It’s my birthday! I turned 30 on Sunday, and subjectively, my party was a smash hit. I’d been meditating on how to make this party extra special for months ahead of time, but resisted the urge to pinter



est cute 30th birthday party themes and instead tried to dive deep into myself on an inquiry of what kind of party I  would really like best. The idea started out because I saw a video on the internet of three male friends dancing together who did not appear to have any dance background and they had so much swag. I thought, “I would love to see my friends do this.” 


Fast forward a couple of weeks: Four of us were having a cookout, sitting on my back porch, playing music and someone started dancing. I started hyping them up which made them dance even better and then I started doing a combination of hype and choreography suggestions or movement themes while the  two of them danced together. I was blown away by the amount of personality that came through their dancing and we did this for hours! This formalized the idea for me: I would make it my birthday request for them to come up with a choreographed dance together for my birthday. 


The 3-4 friends I shared this idea with at first were very resistant, but I continually reminded them of my birthday request over the coming weeks, that the only present I wanted was a little premeditated dance. By the time it came time to send the invitation I realized that this was really something that i wanted from everyone, so I asked explicitly on the invitation: “To make my 30th birthday extra special, what I would like more than anything is for you, or maybe you and some friends, to come up with a little premeditated dance to perform for me at my party (boys too!!!). It doesn’t have to be much! Maybe 20 seconds of silly choreography to your favorite song that you came up with right before you came! Group pieces with simple synchronized movements would slap! I’ll follow up closer to 6/1 about music to make a playlist, so start thinking about it now :)” I sent this out 3 weeks in advance, and then on the Tuesday before the party I sent this, “Birthday reminder!
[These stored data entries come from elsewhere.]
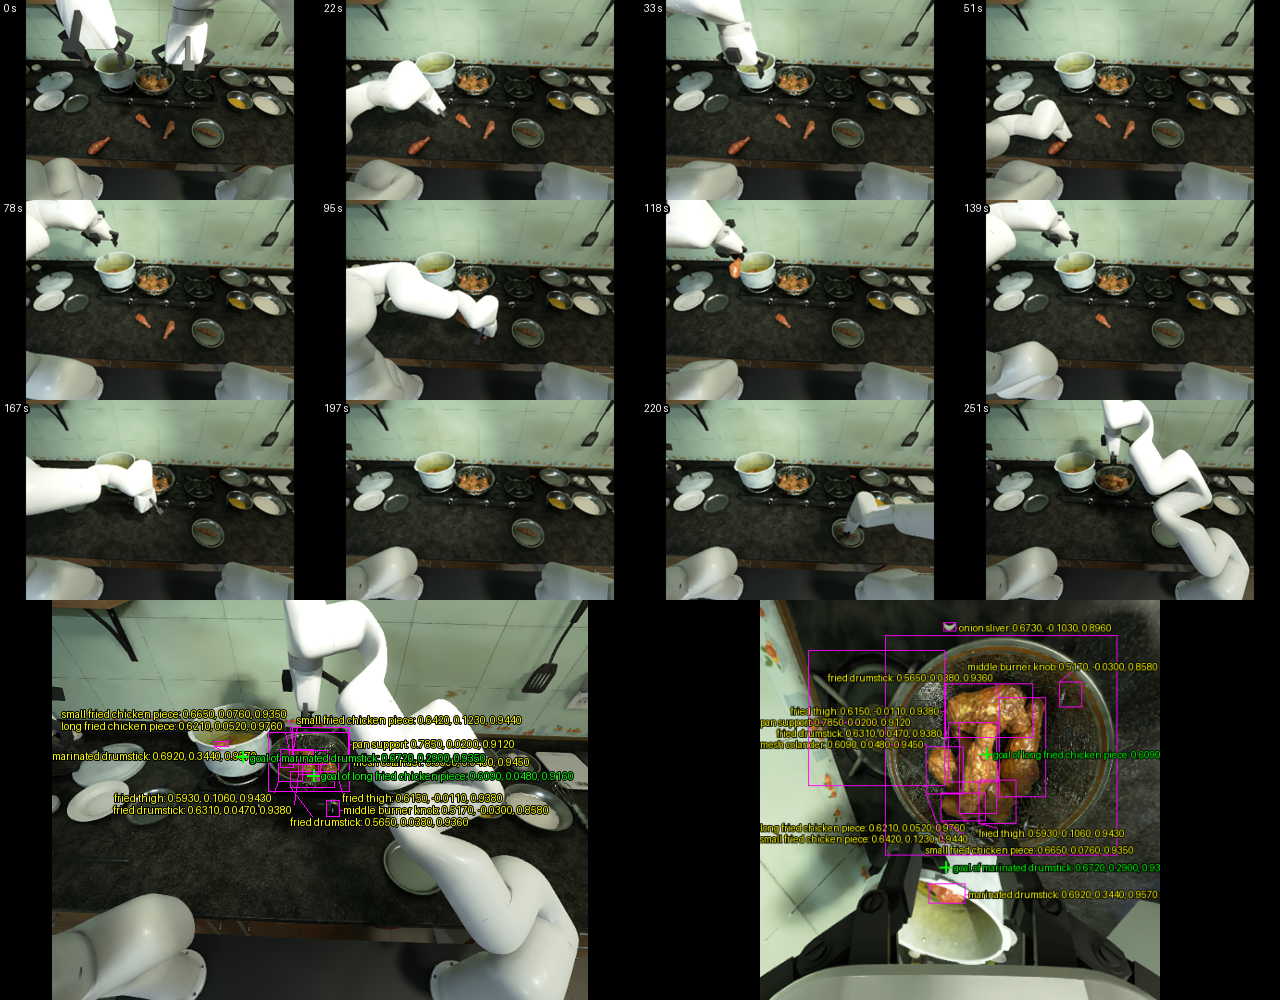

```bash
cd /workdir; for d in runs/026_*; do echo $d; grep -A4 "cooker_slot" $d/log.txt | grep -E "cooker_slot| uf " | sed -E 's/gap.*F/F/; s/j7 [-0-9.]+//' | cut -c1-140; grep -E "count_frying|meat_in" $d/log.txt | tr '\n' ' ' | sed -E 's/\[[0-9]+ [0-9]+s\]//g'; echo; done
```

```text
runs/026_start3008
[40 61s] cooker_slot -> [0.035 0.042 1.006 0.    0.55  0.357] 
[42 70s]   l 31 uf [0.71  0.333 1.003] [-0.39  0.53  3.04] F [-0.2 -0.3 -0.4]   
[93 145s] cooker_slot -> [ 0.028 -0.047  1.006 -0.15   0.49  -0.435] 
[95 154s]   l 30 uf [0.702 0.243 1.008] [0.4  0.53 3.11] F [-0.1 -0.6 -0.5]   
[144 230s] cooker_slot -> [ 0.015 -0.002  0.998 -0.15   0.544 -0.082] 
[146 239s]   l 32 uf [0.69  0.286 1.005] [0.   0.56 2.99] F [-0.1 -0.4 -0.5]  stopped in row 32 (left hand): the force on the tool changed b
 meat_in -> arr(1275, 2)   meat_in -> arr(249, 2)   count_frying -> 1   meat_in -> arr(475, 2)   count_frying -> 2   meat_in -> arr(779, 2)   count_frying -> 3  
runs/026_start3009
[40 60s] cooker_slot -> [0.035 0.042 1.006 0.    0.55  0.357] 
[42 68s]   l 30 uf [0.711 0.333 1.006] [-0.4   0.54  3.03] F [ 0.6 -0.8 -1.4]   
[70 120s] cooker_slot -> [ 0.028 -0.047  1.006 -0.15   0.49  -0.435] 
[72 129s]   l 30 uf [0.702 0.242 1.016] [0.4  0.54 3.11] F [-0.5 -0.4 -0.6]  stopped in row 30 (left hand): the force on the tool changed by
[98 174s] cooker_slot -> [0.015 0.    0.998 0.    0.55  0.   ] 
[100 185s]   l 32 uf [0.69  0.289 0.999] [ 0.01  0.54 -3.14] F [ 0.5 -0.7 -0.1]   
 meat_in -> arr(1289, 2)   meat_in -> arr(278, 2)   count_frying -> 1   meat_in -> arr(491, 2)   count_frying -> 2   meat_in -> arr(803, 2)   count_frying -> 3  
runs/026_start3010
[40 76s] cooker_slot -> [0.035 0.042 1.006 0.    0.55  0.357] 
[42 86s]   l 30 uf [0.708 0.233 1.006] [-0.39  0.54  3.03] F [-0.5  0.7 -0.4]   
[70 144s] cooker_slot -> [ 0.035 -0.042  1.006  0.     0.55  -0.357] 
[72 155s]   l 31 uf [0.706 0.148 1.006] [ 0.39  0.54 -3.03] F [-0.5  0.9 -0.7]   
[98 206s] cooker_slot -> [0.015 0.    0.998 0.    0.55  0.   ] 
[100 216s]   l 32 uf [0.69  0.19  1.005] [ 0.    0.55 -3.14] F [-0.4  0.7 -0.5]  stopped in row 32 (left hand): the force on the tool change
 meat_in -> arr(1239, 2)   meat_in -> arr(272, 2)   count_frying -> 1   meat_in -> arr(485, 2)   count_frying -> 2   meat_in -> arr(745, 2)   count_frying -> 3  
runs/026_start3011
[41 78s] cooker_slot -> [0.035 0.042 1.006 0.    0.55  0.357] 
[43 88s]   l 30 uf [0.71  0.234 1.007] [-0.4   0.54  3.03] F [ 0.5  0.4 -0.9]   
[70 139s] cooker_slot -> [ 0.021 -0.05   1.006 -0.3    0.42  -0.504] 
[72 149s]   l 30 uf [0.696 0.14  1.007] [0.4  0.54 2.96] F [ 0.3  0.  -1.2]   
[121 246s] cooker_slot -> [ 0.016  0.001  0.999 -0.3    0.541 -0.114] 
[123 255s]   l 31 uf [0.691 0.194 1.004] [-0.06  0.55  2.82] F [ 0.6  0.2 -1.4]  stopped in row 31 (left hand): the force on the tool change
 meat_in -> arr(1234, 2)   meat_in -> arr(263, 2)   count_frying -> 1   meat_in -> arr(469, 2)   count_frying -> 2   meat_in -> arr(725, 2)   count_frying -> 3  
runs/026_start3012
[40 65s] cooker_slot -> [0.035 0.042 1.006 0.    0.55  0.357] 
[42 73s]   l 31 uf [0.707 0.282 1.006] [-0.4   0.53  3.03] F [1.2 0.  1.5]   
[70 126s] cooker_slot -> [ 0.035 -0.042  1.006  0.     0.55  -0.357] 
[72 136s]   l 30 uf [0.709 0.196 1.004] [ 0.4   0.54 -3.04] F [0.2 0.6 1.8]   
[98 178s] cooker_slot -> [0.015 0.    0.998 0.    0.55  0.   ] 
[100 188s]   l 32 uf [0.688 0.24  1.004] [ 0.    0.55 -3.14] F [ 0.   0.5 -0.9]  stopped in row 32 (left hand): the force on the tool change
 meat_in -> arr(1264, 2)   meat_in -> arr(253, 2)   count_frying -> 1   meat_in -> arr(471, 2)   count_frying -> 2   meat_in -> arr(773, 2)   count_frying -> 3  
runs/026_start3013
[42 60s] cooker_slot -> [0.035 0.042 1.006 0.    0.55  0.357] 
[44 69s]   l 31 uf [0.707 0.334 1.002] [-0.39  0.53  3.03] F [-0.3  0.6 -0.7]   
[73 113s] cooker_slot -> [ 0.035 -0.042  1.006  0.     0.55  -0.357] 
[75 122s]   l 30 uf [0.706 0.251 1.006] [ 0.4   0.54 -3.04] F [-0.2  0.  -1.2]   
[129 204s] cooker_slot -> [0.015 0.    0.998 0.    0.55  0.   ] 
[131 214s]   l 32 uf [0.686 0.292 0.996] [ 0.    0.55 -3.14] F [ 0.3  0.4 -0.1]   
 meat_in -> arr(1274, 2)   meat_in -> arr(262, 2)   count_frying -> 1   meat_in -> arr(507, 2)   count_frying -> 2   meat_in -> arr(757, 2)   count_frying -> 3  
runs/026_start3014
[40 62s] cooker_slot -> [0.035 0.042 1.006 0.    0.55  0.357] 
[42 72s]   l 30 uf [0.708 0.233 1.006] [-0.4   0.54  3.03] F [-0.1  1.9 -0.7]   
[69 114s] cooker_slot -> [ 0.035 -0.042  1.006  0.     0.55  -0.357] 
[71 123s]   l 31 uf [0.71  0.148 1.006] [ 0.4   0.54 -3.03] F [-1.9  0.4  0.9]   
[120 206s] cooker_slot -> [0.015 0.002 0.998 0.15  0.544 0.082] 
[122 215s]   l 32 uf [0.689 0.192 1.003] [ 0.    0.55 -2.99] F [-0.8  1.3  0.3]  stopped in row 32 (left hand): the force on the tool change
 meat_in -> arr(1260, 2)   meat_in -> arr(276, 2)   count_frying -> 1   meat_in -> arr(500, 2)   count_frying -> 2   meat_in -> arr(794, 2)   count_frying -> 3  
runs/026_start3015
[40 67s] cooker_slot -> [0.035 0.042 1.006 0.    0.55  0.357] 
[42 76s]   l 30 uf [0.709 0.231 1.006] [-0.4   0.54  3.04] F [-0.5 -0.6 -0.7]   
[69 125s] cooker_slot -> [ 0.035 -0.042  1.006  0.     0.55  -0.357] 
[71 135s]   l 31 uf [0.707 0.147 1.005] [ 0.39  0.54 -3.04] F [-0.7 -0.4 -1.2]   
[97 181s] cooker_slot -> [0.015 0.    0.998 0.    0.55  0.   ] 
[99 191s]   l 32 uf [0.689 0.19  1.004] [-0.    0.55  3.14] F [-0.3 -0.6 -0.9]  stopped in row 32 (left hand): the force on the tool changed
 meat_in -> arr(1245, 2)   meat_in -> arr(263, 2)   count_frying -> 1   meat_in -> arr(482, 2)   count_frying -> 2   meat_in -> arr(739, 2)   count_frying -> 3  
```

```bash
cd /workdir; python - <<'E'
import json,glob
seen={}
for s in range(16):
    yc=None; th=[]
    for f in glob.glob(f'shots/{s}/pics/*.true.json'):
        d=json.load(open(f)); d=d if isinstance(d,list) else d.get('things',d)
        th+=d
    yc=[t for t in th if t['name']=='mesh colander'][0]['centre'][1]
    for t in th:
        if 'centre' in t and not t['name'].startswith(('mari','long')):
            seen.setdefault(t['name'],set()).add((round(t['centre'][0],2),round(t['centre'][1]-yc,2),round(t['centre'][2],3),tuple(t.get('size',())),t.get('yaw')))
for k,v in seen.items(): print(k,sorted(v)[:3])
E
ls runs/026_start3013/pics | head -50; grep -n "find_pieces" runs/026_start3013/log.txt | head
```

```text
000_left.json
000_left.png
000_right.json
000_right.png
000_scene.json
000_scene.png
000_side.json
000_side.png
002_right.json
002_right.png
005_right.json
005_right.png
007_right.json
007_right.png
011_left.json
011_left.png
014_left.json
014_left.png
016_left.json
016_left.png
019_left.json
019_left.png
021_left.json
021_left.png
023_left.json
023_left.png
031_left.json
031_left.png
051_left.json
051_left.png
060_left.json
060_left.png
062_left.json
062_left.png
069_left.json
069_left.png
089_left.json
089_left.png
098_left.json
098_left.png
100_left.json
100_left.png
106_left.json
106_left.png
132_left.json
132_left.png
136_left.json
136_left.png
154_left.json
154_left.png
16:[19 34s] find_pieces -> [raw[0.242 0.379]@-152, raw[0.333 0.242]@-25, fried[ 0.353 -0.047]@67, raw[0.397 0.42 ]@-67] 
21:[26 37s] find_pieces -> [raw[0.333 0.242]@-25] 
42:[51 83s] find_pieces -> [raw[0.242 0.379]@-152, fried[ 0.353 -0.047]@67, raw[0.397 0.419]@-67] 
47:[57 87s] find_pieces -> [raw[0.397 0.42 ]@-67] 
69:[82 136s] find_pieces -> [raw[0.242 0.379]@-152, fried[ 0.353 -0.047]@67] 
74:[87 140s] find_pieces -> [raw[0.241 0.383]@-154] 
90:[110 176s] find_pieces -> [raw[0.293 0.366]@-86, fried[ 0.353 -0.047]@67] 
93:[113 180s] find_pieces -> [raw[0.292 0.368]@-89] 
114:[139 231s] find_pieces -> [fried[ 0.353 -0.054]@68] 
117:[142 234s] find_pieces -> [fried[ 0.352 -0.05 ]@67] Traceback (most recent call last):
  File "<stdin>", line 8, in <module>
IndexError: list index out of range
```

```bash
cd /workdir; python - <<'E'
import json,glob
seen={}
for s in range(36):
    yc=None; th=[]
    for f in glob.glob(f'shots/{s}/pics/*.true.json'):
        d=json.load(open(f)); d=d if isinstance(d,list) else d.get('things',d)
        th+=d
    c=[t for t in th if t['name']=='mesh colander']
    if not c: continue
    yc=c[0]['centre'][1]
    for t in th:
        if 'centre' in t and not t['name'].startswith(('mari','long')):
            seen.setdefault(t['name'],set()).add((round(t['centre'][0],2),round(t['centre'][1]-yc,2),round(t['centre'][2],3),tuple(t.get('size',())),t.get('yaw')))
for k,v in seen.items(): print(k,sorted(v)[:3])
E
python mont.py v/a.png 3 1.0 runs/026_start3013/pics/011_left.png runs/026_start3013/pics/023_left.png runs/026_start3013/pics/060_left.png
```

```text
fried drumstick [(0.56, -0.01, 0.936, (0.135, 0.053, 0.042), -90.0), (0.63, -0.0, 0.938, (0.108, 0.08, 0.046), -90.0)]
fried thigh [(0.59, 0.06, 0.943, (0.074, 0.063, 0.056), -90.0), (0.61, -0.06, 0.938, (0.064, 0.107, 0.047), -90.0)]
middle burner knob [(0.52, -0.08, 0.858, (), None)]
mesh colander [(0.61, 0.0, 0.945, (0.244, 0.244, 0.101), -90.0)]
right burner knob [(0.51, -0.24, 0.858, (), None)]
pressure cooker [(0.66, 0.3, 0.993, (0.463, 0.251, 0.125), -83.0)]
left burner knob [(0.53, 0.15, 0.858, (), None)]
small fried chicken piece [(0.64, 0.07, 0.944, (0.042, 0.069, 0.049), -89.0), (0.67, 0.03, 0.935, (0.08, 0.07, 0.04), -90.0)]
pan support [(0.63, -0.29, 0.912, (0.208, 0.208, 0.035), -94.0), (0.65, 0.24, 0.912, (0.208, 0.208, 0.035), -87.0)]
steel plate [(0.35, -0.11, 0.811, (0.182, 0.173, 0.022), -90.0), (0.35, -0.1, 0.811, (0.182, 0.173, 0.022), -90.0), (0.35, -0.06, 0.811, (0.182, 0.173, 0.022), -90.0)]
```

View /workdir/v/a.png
Party is coming up this Saturday :) no pressure, but if you were thinking about making me the happiest girl by doing a little dance for me at my party (even like 10-20 seconds is amazing) let me know if/when you choose a song so I can start putting a playlist together :) there will also be an opportunity to come up with something on the fly the day of for folks who were maybe undecided but then felt the vibes carry them there :) “ I wanted to emphasize that this was, in fact, something I was taking seriously (without letting them know that i had no idea if anyone would actually follow through outside of my boyfriend and one other act.) No one responded with a single song. 


Then there was the day-of preparation. If you didn’t know, I’m an aerialist and I own a free-standing aerial rig that I set up in my backyard during the nice times of year. I wanted to make sure that was set up for people to play on (I put a lyra about two feet above the ground so it was more like a swing - less intimidating for people to play on). I had to make sure there were lights pointed towards the apparatus, which would also serve as center stage for the performance. My boyfriend is a musician, so I had him set up his sound system so we could play music loudly and also have a mic set up to announce performers. I also had no idea how many people would come, so I was really making some bold assumptions.


I knew for sure I had my boyfriend doing a piece with my dear friend Becky, I had my other close friend Vince doing a piece, and my friend who was visiting from out of town who also literally has  BFA in modern dance wanted to do the opening and closing acts. Responses from everyone else had been either silence, hesitance, or straight nos. But i was committed to maintaining an optimistic and enthusiastic attitude. I felt confident that if I could create conditions where people felt seen, celebrated, and supported with a clear enough structure, people would step out of their boxes.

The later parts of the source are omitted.